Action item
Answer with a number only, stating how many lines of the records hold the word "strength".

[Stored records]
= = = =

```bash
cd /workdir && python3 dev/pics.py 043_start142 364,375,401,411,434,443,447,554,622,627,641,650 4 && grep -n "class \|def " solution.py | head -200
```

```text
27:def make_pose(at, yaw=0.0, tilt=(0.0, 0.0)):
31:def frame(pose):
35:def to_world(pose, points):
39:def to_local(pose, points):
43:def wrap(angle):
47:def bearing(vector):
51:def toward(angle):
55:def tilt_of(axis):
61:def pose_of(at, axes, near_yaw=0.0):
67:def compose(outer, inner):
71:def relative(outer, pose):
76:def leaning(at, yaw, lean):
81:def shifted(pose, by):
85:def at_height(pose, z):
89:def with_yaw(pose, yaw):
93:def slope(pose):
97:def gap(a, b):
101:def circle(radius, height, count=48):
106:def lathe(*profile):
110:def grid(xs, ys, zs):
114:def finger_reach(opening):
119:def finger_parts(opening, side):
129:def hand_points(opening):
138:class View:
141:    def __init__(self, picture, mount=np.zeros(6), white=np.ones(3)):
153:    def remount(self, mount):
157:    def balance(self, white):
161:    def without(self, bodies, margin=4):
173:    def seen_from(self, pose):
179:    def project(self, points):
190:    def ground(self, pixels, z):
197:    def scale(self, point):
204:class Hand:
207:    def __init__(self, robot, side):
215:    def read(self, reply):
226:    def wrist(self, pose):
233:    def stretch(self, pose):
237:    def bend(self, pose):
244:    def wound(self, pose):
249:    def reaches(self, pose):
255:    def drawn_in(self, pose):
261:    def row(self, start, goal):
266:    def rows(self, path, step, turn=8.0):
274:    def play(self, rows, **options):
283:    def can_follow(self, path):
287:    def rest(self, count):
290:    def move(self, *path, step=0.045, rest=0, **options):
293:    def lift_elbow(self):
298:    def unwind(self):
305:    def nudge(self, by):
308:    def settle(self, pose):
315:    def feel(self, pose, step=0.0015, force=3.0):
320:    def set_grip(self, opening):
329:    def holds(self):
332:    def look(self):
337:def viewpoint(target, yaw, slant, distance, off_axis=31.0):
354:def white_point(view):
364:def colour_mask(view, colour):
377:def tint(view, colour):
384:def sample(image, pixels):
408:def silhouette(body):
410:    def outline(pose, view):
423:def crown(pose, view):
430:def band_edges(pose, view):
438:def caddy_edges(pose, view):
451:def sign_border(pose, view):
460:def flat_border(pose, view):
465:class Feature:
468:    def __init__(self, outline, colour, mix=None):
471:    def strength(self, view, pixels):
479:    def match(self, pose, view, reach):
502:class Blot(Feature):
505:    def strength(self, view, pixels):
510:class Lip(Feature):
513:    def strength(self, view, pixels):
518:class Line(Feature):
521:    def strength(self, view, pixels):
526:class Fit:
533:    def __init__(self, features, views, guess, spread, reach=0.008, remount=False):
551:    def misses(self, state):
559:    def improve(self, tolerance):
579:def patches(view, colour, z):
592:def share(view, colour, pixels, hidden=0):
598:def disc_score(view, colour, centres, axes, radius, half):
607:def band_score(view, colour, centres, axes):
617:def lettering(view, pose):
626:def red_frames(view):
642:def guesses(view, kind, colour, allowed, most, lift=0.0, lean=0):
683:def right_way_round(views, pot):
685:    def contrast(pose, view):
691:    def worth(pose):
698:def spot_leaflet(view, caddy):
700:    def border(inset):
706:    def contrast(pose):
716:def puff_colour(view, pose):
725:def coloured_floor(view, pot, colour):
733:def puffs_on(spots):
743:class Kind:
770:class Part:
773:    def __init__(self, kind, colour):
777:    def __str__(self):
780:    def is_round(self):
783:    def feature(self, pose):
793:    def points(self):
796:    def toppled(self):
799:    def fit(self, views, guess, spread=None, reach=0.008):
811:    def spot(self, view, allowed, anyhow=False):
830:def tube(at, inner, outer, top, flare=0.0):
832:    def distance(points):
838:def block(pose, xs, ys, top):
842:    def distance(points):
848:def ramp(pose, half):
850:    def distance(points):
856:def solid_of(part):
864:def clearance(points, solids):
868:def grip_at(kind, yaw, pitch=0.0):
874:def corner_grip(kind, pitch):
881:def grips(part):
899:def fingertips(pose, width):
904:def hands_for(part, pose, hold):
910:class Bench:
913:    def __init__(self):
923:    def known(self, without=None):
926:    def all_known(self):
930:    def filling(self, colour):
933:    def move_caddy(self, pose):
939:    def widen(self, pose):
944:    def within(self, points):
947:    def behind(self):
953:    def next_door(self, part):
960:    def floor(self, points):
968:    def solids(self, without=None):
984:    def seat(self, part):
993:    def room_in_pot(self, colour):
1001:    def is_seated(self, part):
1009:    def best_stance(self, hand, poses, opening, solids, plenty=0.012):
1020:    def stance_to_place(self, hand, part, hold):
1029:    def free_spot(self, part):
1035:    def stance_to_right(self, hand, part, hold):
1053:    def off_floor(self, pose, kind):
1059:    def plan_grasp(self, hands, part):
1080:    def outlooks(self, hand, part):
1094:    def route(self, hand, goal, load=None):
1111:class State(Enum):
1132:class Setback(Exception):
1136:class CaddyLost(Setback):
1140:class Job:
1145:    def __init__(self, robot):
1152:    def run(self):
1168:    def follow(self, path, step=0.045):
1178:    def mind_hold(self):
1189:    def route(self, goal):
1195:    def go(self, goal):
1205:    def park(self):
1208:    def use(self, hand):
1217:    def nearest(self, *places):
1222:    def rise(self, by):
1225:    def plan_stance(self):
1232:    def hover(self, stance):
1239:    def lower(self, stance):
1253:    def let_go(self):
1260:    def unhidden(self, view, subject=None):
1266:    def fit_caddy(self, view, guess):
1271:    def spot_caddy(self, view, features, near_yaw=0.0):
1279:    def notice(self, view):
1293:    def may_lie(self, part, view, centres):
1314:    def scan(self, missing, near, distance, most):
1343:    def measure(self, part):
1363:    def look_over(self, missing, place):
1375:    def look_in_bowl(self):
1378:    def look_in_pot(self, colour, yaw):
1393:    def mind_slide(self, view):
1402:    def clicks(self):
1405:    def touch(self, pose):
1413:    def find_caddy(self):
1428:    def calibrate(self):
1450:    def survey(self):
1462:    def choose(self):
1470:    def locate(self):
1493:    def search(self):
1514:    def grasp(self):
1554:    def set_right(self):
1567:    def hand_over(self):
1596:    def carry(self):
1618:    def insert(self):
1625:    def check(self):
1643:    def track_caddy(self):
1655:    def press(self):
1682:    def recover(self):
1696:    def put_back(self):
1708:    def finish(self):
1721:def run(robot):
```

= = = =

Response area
4